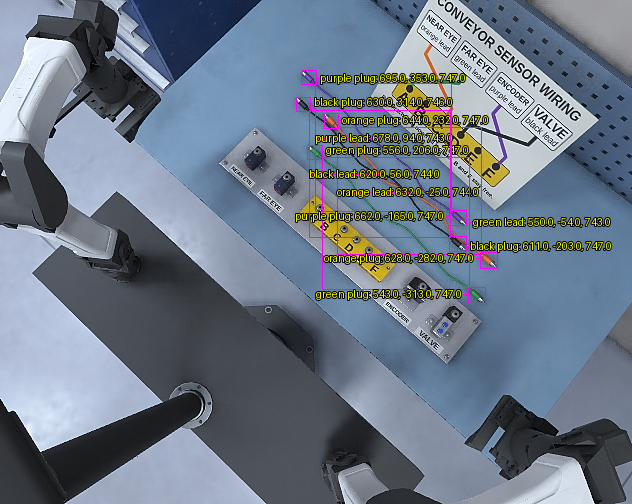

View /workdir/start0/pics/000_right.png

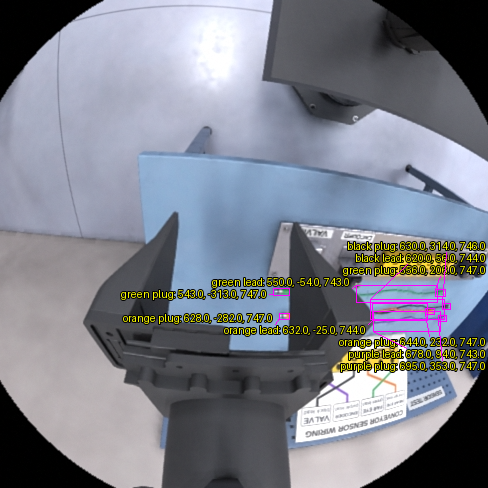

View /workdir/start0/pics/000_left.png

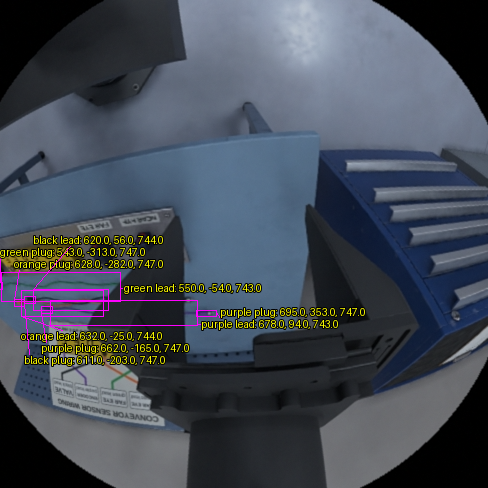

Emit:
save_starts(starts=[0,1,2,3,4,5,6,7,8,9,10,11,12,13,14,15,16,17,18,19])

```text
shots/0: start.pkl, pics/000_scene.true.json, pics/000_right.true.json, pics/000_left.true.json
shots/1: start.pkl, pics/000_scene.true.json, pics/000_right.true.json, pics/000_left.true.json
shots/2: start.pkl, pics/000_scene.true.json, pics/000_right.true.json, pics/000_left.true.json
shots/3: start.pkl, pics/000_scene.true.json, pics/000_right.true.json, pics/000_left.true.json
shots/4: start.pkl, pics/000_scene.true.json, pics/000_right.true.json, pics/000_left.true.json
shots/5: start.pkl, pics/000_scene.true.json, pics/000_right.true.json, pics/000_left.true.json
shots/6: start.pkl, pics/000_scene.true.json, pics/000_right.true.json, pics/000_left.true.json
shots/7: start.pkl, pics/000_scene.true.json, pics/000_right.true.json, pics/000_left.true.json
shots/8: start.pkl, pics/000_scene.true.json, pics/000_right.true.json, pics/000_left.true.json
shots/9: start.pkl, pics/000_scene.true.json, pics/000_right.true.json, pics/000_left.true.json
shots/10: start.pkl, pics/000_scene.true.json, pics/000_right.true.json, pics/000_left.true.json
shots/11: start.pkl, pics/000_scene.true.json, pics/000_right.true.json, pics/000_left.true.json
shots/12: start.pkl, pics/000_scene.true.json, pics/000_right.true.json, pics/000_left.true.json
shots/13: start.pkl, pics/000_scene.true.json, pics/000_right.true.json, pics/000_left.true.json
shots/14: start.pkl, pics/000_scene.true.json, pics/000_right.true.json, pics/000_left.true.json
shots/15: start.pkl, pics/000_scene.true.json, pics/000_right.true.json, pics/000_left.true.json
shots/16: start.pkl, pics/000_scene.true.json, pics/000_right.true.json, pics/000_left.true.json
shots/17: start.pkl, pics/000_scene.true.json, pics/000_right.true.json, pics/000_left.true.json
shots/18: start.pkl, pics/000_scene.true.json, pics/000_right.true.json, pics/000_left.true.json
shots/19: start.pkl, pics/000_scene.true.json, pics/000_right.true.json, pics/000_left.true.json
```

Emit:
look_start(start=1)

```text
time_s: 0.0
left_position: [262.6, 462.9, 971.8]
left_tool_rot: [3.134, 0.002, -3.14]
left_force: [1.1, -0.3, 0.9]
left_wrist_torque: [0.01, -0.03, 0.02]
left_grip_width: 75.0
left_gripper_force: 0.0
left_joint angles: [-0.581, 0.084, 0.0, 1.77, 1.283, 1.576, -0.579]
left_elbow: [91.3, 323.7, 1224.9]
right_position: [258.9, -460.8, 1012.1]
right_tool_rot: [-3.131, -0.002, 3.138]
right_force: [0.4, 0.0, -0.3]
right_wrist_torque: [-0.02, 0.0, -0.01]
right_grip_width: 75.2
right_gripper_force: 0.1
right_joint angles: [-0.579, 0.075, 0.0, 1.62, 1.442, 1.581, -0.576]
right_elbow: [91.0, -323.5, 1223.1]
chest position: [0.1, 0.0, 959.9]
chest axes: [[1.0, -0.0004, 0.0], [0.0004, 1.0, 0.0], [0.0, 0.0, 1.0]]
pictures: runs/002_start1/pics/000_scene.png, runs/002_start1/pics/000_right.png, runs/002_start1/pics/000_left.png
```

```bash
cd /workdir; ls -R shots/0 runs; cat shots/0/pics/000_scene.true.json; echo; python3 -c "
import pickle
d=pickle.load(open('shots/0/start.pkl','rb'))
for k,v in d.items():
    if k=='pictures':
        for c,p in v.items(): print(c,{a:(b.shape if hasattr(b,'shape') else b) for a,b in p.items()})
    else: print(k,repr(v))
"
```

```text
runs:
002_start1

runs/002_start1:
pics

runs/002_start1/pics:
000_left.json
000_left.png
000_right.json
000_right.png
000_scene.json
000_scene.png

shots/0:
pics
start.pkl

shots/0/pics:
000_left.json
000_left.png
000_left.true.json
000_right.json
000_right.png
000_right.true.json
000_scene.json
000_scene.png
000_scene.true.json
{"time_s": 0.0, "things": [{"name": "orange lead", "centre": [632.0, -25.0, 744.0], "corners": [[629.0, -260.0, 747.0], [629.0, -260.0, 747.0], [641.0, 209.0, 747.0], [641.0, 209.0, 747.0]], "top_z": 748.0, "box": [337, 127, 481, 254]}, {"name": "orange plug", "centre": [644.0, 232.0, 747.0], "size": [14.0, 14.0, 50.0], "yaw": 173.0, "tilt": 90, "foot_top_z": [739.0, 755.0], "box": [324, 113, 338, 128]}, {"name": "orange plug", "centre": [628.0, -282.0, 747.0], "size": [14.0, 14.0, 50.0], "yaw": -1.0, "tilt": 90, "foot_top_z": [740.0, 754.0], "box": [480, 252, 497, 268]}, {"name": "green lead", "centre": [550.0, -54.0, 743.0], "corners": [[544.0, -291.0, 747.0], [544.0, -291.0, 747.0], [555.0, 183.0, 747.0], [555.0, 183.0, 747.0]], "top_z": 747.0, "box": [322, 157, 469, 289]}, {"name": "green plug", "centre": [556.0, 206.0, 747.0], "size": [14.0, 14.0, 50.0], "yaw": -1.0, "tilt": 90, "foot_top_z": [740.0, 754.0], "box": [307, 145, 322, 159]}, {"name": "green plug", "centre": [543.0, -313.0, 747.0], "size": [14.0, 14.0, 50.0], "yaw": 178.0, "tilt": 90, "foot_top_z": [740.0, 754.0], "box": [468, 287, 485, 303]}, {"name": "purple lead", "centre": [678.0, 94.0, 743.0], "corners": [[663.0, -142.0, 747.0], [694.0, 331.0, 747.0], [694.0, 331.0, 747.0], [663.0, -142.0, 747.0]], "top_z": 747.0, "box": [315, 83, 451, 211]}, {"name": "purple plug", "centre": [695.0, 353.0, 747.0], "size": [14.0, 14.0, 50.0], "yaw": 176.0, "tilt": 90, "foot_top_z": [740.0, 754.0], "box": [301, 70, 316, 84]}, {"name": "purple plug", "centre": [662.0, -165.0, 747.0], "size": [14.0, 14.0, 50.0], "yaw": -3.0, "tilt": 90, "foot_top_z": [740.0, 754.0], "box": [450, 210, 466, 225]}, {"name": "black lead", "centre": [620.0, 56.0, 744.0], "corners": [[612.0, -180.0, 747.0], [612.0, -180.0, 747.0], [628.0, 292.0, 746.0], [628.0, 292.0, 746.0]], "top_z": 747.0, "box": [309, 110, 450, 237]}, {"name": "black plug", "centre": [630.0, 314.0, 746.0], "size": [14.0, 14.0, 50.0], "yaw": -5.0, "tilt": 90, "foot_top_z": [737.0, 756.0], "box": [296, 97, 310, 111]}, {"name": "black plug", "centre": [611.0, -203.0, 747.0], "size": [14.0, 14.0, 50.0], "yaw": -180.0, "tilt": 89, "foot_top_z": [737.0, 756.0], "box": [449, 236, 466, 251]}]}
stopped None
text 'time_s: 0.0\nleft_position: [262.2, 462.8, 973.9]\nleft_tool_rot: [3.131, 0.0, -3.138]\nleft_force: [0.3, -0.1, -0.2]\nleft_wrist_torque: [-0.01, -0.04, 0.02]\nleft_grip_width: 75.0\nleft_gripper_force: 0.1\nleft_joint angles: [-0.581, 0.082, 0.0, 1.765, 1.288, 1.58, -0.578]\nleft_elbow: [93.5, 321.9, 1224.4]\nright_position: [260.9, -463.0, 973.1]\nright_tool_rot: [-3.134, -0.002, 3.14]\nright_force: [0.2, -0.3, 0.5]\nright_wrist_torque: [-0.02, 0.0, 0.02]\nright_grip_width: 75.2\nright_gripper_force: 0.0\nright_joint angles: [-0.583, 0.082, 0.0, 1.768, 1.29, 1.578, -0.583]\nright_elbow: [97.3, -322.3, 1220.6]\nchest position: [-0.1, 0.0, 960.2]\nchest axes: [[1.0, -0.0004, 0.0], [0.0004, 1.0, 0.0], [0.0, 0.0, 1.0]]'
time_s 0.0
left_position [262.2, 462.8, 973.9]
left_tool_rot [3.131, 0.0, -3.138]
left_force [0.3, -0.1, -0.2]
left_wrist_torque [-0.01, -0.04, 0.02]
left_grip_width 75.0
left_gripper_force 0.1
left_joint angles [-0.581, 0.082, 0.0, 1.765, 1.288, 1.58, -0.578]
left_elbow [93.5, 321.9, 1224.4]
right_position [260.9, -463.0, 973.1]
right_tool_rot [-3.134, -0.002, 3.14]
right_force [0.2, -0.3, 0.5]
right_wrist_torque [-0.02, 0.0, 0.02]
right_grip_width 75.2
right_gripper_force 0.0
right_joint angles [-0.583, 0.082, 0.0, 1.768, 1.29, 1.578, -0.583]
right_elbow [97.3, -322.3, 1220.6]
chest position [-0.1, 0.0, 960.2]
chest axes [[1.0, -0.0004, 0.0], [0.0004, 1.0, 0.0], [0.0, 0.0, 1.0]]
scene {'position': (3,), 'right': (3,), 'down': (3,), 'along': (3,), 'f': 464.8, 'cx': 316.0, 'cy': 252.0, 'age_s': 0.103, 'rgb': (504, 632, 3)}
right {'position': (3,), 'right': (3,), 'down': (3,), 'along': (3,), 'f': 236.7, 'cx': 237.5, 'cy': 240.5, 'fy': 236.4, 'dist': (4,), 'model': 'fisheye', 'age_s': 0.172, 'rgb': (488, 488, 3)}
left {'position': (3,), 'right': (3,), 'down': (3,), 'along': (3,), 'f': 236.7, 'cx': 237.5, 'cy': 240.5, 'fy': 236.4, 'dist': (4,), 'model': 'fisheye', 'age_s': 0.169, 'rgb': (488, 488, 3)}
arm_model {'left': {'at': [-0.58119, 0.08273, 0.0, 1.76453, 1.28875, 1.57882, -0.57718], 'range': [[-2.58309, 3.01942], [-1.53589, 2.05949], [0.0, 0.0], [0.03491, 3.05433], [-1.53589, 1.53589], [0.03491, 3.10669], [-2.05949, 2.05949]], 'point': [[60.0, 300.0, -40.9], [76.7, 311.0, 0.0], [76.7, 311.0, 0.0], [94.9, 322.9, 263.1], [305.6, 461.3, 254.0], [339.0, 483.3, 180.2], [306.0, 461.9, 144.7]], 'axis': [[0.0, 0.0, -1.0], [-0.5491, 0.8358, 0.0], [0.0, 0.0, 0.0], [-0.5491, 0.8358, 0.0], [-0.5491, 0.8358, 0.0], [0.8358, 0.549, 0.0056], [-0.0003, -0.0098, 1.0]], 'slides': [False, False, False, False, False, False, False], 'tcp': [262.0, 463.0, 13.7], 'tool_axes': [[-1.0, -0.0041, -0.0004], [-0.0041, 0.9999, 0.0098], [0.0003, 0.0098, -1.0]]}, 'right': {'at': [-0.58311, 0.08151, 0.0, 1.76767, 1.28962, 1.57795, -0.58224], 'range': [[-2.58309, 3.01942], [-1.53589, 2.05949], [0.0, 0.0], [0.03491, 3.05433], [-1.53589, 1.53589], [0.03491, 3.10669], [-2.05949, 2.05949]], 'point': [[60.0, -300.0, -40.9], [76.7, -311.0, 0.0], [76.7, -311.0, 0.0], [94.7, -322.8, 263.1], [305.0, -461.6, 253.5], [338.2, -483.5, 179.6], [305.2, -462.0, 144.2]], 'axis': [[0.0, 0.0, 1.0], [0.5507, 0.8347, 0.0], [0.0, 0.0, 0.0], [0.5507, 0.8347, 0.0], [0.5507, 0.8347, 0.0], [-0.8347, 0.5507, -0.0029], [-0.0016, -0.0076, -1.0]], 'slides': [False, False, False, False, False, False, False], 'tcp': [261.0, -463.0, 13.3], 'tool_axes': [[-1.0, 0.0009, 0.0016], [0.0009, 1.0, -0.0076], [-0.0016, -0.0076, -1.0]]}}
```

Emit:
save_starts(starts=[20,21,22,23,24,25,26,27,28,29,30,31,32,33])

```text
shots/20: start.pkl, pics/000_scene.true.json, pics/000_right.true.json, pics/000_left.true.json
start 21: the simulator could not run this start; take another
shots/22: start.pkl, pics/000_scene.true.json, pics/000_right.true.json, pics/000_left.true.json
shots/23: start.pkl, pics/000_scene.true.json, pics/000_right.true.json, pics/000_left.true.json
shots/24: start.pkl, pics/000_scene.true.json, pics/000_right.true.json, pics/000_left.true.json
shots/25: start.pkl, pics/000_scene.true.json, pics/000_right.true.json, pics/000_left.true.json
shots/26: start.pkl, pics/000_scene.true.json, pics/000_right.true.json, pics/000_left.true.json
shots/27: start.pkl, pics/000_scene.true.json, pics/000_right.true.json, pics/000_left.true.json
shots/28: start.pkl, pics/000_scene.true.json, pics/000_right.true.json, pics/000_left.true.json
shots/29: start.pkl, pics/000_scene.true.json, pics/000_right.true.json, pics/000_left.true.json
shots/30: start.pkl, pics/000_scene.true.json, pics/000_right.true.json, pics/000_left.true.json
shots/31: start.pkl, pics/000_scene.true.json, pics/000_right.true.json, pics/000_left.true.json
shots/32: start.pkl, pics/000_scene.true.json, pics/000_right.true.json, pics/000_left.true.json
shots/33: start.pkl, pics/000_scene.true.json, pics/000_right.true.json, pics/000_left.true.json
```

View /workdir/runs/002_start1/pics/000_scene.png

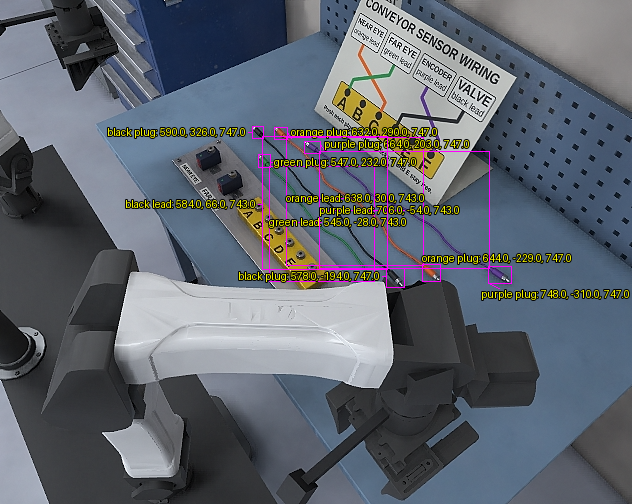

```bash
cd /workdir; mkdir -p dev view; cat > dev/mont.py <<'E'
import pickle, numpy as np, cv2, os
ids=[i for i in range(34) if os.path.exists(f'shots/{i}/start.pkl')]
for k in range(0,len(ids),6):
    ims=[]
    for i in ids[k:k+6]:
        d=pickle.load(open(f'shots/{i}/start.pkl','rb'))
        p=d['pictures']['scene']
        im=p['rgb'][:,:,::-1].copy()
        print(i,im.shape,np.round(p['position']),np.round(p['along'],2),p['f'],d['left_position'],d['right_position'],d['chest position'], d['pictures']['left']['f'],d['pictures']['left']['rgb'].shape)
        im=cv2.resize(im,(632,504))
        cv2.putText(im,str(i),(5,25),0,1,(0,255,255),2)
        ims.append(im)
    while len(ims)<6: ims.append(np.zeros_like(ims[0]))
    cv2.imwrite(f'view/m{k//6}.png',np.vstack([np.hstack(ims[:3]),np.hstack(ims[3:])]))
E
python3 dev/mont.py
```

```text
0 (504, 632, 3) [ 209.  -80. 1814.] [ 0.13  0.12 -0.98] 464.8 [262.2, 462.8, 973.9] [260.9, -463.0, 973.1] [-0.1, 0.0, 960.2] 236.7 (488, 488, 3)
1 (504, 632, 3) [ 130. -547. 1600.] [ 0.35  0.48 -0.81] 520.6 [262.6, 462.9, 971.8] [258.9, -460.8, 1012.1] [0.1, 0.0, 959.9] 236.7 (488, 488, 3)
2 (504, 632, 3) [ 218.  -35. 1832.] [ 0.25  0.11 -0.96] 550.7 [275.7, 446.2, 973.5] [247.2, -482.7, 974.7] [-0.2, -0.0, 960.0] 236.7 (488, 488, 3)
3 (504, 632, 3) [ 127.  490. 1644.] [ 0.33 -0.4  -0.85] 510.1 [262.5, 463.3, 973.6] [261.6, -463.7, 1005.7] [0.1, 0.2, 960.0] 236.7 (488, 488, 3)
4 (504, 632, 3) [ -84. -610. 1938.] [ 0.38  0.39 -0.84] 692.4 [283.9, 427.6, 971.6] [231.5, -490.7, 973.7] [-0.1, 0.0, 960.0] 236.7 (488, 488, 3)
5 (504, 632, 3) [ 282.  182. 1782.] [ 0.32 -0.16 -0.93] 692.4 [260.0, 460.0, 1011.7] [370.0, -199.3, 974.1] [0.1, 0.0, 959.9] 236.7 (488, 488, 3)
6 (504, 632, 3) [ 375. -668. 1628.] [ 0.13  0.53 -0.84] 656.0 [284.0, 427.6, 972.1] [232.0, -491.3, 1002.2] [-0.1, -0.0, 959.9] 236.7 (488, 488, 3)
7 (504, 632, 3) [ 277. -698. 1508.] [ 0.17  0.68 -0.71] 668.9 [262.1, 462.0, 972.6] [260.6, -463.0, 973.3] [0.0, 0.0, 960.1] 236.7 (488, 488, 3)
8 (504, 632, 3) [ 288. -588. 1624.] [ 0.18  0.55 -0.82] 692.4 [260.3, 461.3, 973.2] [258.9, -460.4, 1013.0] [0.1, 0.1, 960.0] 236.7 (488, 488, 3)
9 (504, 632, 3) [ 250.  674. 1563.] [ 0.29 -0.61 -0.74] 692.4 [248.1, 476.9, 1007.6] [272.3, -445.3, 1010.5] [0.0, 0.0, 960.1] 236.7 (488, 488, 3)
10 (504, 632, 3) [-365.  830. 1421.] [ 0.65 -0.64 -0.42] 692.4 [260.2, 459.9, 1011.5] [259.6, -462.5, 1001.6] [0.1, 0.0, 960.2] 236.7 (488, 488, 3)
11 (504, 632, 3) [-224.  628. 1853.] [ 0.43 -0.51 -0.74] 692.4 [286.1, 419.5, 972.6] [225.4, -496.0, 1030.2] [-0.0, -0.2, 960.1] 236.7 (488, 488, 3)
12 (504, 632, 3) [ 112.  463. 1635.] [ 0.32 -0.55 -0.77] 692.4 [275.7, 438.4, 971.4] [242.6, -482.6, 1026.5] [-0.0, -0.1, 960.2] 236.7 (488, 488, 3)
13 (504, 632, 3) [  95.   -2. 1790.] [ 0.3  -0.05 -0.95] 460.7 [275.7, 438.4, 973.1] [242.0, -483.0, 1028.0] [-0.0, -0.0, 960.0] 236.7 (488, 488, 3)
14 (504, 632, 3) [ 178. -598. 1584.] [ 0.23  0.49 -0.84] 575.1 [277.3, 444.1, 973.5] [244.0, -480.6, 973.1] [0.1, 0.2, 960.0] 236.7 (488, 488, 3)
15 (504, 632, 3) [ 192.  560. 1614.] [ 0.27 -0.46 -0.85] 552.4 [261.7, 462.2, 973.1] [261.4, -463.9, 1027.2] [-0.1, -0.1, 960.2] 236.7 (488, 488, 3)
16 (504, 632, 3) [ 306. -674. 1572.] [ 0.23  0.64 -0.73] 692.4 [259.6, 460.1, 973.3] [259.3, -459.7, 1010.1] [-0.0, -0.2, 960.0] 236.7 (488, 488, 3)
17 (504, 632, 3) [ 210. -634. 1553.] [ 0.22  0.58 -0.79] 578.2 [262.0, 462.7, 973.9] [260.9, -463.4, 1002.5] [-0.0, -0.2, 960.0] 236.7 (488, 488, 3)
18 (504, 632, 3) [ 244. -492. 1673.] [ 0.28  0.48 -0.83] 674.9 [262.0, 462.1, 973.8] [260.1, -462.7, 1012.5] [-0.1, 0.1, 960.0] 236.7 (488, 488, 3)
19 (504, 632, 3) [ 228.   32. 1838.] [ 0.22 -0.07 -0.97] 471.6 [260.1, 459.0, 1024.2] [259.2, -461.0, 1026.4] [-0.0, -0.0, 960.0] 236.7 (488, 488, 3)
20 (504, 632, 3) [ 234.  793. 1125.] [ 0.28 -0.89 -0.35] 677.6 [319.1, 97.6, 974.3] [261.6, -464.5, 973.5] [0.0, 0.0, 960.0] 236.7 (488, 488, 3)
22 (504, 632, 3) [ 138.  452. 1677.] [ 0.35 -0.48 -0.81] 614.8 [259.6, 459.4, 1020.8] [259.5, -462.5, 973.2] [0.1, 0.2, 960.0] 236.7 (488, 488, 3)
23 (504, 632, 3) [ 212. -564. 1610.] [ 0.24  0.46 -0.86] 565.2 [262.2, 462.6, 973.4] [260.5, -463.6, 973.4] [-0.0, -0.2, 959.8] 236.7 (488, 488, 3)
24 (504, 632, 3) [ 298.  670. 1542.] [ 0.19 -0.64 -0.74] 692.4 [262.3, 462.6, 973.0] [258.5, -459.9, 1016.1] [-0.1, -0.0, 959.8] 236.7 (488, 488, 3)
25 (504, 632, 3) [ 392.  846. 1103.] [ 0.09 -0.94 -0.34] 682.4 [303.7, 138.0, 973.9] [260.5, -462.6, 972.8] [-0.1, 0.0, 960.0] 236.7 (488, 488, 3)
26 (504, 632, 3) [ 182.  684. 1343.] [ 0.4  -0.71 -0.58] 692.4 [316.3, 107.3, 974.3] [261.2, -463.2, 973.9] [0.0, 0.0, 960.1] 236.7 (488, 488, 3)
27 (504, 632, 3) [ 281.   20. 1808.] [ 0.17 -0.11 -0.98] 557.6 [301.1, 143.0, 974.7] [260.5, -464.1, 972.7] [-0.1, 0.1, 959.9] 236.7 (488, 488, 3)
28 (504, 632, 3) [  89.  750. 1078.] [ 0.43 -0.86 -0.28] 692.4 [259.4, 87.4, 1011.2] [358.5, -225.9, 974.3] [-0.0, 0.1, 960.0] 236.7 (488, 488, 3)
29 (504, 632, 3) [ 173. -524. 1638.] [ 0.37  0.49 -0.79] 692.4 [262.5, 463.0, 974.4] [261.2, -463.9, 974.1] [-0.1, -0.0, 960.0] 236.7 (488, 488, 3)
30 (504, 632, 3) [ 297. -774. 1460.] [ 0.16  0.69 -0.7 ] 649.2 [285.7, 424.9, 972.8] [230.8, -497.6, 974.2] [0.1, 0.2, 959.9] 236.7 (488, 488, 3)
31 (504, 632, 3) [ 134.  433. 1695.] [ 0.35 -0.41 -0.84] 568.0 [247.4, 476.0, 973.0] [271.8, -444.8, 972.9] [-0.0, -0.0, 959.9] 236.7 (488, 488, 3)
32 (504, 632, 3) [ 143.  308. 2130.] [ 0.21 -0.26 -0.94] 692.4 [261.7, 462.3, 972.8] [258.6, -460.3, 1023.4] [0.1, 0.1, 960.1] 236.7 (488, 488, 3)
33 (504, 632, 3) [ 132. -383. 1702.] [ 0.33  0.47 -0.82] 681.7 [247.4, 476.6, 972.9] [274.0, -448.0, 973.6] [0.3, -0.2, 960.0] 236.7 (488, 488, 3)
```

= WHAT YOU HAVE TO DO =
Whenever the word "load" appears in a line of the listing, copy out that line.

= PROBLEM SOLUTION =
d=pickle.load(open('shots/0/start.pkl','rb'))
        d=pickle.load(open(f'shots/{i}/start.pkl','rb'))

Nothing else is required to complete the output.